Big o of insertion sort algorithm: iterative and recursive

Question

Here I have two insertion sort algorithms. I am having trouble finding out the big O of these two forms of insertion sort. I have an iterative form and a recursive form. Am I wrong to say the iterative form is n^2 and the recursive form is n^2. If I am wrong what are they and why? How did you come to that answer?

  public void iterativeSort(int[] list) {
        start = System.currentTimeMillis();
        for (int i = 1; i < list.length; i++) {
            count++;
            int temp = list[i];
            int j;

            for (j = i - 1; j >= 0 && temp < list[j]; j--) {
                list[j + 1] = list[j];
            }

            list[j + 1] = temp;
            finish += System.currentTimeMillis() - start;
        }

    }

    public static void recursiveSort(int array[], int n, int j) {
        finish += System.currentTimeMillis() - start;
        start = System.currentTimeMillis();
        if (j < n) {

            int i;
            count++;
            int temp = array[j];

            for (i = j; i > 0 && array[i - 1] > temp; i--) {
                array[i] = array[i - 1];
            }

            array[i] = temp;

            recursiveSort(array, n, j + 1);
        }
    }

Answer 1

Yes, you are right that both implementations take O(n^2) time. You cannot possibly reduce the running time of an algorithm by switching from recursive to iterative implementation or vice versa. This does not hold for the space usage though.

How can you determine that the running time is O(n^2). It is easier and more obvious for the iterative solution. In general, when you have nested for-loops without any specific break conditions and you are running through a fraction of the elements that is linear, the running time is quadratic. Let's analyze it further. How many times will the condition in for (int i = 1; i < list.length; i++) evaluate to true? The answer is n-1, since you go from the second element until the end. For example if n=5, the condition will be true for i = 1, 2, 3, 4 (due to 0-based indexing), exactly n-1 times, which in this example means 4. Now how many times will the inner loop condition evaluate to true? On the first run it will get executed once, because i = 1 and j = 0 and after one iteration j will be -1 which will break the condition. On the second iteration it will get executed twice, on the third three times etc, up to n - 1 times. So what we basically have is the sum 1 + 2 + 3 + ... + (n - 1) which you can easily prove that is equal to (n-1)n/2). Since you drop constants in big-O, the running time is O(n^2).

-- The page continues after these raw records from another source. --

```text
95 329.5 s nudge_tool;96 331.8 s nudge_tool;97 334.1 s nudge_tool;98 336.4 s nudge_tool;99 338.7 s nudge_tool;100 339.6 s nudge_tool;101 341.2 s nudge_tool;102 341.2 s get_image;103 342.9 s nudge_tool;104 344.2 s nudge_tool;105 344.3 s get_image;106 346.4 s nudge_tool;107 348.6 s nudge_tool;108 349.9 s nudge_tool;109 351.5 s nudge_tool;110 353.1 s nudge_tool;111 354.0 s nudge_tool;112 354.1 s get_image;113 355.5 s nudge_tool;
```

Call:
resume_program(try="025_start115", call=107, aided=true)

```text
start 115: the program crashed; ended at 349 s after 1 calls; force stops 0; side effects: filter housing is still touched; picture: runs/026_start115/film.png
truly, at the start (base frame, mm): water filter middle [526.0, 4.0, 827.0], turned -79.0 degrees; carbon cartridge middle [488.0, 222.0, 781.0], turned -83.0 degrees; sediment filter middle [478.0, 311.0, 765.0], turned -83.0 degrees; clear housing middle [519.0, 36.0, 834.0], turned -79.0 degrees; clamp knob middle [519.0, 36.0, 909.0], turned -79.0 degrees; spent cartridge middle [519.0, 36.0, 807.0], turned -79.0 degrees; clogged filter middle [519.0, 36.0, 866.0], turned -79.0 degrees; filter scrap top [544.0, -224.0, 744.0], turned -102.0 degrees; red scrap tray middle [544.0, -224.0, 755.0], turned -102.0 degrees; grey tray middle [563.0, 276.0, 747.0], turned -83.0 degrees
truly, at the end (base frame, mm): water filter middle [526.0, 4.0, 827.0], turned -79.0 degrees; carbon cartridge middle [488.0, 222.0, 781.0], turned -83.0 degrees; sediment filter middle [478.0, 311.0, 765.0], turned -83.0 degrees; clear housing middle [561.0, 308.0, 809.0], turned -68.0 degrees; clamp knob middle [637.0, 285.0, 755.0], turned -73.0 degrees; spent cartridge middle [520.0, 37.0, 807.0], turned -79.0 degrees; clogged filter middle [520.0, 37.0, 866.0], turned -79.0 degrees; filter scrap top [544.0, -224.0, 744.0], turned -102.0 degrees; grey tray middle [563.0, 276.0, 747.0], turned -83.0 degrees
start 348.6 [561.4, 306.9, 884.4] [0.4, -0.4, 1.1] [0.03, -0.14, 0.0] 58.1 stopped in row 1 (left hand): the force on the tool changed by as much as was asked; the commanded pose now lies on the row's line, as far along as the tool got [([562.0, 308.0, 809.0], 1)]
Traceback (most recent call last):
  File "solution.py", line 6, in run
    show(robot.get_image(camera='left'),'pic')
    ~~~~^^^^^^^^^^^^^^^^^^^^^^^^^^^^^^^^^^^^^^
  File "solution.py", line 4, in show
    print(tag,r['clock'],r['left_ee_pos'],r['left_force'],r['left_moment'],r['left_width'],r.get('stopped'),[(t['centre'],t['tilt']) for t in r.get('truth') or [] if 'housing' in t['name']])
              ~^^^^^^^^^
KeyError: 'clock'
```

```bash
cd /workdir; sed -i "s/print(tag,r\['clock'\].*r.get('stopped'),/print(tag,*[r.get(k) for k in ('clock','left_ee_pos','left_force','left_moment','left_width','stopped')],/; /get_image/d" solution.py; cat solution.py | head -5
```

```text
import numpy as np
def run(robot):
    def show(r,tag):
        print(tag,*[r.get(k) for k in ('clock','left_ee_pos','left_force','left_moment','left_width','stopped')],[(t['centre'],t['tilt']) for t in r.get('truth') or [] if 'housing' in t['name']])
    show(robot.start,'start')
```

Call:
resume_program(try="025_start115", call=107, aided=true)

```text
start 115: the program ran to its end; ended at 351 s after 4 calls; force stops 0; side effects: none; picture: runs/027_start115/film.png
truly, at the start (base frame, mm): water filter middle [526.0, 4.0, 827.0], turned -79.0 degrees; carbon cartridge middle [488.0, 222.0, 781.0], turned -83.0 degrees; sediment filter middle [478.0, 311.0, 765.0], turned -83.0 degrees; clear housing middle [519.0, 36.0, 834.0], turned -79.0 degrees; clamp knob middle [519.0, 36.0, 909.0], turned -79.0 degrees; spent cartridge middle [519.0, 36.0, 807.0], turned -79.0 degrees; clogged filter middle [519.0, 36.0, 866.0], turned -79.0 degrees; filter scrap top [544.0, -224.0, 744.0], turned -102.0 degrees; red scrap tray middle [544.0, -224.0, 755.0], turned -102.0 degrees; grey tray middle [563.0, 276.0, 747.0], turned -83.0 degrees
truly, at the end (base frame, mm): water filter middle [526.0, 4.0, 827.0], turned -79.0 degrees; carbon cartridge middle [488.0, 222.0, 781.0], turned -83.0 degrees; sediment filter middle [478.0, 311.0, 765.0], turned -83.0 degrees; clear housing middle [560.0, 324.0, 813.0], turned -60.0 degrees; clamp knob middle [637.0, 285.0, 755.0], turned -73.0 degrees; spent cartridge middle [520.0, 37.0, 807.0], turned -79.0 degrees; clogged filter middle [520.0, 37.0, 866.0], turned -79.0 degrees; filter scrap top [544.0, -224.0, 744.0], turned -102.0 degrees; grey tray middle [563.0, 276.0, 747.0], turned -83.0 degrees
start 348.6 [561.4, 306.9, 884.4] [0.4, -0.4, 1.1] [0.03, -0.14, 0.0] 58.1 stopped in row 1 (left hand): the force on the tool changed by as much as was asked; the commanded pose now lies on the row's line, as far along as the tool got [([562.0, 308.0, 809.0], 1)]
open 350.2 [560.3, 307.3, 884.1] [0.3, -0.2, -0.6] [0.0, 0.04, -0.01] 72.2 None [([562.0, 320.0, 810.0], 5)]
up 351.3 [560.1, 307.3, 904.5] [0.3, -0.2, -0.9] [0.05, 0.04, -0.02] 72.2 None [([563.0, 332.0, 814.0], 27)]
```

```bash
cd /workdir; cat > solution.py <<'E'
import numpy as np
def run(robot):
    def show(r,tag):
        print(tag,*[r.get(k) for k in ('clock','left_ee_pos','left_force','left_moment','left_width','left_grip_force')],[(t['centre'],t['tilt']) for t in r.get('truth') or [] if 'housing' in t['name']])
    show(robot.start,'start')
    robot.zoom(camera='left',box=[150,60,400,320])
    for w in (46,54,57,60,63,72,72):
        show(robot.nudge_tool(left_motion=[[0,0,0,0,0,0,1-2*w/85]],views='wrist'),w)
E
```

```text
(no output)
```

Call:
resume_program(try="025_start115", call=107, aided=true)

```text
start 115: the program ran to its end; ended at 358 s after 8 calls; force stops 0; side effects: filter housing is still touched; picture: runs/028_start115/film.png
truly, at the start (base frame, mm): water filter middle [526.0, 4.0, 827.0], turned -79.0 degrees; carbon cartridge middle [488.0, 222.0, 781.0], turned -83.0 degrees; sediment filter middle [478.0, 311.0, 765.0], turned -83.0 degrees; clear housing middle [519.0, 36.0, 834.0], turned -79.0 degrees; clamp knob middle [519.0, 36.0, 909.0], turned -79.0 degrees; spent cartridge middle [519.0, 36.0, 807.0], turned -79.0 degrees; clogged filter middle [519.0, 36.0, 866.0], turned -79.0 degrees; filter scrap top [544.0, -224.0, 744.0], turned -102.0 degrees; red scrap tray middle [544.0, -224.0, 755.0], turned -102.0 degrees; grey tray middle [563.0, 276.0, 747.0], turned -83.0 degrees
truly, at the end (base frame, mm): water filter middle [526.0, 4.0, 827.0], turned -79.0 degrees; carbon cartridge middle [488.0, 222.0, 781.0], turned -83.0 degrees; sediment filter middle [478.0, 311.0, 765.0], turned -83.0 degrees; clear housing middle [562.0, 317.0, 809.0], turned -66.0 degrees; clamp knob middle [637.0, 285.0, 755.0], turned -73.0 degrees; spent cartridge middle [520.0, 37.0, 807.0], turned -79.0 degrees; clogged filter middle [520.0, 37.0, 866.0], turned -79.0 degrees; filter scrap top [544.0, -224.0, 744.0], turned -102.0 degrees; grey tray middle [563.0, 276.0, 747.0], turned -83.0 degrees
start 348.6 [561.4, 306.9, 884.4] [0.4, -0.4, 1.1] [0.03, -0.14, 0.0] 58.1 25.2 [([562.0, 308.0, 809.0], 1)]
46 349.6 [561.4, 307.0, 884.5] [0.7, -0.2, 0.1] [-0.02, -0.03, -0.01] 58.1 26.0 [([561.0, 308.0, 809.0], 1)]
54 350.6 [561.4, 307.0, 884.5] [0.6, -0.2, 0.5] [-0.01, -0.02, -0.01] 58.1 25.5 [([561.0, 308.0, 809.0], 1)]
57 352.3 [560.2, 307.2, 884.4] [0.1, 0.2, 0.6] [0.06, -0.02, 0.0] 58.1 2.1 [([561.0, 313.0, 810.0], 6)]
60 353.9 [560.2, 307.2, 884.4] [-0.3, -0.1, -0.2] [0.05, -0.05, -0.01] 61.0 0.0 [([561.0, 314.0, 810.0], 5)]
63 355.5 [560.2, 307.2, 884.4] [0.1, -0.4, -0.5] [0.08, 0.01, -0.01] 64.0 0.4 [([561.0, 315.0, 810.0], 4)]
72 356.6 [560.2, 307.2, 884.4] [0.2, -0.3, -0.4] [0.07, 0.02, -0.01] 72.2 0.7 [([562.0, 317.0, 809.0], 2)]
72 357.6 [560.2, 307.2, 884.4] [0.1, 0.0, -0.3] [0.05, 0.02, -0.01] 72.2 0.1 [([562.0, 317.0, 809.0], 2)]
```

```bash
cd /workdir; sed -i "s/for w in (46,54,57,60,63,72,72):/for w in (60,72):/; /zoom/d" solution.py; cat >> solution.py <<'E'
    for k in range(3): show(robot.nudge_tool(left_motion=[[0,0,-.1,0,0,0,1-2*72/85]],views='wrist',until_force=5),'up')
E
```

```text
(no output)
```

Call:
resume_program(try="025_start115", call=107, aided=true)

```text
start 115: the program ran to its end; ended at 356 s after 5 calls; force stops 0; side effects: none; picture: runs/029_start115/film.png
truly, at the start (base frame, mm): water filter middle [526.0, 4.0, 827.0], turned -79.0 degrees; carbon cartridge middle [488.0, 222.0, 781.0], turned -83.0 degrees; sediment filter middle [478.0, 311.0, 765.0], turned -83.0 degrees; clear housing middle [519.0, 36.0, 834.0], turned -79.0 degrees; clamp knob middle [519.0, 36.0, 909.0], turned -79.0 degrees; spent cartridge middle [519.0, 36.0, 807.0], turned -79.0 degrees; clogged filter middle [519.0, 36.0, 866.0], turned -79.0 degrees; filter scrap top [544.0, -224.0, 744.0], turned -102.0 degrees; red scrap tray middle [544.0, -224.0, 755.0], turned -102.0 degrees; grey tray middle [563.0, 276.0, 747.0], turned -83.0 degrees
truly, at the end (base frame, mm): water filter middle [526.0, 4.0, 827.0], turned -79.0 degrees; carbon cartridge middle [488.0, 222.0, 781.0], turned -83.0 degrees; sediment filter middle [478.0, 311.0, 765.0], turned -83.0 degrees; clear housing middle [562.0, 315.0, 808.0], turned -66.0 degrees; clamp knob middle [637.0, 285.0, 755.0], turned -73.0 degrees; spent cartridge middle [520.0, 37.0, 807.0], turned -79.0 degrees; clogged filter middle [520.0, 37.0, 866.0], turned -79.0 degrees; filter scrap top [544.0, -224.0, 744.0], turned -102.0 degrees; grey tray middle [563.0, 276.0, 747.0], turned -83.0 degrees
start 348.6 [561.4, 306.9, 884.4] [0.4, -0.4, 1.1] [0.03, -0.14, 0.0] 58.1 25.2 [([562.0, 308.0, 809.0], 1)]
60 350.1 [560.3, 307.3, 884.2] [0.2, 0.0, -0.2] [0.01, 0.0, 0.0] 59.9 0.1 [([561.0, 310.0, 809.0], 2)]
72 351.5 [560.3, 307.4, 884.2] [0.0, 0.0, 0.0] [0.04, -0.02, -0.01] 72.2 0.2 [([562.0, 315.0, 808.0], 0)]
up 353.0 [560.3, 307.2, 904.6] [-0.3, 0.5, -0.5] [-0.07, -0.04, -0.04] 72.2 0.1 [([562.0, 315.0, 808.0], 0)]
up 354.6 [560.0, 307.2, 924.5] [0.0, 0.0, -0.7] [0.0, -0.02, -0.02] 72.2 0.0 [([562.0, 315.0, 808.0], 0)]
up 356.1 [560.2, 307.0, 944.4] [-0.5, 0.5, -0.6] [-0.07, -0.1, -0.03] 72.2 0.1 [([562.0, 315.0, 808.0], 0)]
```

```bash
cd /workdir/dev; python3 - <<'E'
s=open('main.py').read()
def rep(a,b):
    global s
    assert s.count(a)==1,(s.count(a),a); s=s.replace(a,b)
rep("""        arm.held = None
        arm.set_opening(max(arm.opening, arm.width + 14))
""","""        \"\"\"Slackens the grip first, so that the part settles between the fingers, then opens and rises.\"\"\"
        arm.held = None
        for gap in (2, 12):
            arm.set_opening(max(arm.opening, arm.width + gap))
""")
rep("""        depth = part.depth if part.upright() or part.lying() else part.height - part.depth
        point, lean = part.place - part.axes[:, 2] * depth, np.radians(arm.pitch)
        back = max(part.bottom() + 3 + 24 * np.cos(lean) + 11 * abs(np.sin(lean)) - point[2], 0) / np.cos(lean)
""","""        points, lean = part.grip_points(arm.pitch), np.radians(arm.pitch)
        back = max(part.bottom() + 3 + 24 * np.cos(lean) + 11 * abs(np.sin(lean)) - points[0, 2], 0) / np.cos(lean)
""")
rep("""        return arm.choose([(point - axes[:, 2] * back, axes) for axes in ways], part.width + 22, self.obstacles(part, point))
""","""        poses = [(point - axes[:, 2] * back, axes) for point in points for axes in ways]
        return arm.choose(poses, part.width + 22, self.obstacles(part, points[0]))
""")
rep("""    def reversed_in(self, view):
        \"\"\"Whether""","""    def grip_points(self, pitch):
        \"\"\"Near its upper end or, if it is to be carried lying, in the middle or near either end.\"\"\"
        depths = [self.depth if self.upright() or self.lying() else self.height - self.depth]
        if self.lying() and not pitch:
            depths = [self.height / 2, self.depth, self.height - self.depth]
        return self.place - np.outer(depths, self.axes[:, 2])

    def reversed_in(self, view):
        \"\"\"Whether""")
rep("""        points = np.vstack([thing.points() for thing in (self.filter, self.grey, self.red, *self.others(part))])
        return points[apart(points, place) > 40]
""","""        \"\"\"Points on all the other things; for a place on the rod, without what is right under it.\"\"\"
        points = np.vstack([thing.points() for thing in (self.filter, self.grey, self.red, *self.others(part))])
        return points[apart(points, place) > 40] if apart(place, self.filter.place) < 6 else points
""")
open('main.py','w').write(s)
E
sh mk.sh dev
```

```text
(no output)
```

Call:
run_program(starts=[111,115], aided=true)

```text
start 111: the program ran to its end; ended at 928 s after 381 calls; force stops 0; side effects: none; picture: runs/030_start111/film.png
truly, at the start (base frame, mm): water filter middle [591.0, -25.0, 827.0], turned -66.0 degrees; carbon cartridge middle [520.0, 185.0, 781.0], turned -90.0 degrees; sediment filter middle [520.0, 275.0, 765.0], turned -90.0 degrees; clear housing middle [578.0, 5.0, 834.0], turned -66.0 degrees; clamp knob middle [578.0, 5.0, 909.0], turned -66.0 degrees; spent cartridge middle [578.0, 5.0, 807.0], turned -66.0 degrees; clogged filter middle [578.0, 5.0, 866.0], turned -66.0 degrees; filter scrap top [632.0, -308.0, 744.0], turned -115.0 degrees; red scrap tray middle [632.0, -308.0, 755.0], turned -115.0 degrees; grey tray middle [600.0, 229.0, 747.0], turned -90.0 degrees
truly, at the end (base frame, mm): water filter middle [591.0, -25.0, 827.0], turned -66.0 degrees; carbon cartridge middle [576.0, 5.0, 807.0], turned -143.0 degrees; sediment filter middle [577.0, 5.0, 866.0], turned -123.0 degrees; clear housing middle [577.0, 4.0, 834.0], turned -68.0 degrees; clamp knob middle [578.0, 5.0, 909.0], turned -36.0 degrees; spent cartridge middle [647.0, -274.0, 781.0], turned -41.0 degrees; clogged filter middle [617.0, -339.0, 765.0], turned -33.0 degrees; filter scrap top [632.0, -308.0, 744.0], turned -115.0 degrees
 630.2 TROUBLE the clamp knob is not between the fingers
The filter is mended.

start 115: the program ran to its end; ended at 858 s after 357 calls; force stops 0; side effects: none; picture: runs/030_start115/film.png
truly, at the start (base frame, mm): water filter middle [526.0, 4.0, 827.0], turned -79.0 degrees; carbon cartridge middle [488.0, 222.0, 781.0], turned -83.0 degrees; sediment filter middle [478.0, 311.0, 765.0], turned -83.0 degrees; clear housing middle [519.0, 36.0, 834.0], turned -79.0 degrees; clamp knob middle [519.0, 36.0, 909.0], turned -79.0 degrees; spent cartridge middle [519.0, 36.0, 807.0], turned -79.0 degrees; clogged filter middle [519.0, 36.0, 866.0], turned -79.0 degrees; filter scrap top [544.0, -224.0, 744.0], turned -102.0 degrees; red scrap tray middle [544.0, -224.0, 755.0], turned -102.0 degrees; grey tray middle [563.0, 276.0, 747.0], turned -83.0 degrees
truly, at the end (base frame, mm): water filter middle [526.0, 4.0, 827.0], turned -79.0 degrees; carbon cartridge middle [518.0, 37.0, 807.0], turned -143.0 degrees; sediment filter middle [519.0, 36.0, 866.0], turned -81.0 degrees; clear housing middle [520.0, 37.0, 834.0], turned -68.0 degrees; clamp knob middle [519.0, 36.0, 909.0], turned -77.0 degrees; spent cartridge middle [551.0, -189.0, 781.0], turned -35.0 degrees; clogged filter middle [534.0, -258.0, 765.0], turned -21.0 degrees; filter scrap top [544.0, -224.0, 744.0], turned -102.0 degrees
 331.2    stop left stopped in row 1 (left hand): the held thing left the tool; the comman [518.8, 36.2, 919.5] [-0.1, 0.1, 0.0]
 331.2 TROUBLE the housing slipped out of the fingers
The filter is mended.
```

Now the analysis of the second implementation may appear a bit more intricate because of the recursion, but it is actually not very different. The logic for the inner loop, for (i = j; i > 0 && array[i - 1] > temp; i--), is pretty much the same, because it gets executed once, when j = 1, twice when j = 2 etc. How many times will we call the method recursively? Again n - 1 times, because the first call is j = 1 and therefore j < n (assuming that n is large), which calls then recursiveSort(array, n, j + 1);. Now j = 2 is again smaller than n, so we will call the function recursively until j == n, so exactly n - 1 times. Given that the inner loop is nested in O(n), we get the same number of iterations, namely 1 + 2 + 3 + ... + ( n-1 ) resulting in O(n^2) again.

So we informally proved that the two algorithms have the same asymptotic running time. Can we consider them equivalent in this case? No. This is because each recursive call reserves additional space on the stack, meaning that the recursive solution takes O(n) space, whereas the iterative one O(1). In that sense we may say that the iterative solution is better, which is usually the case, but the recursive one may be more readable(which is not the case here).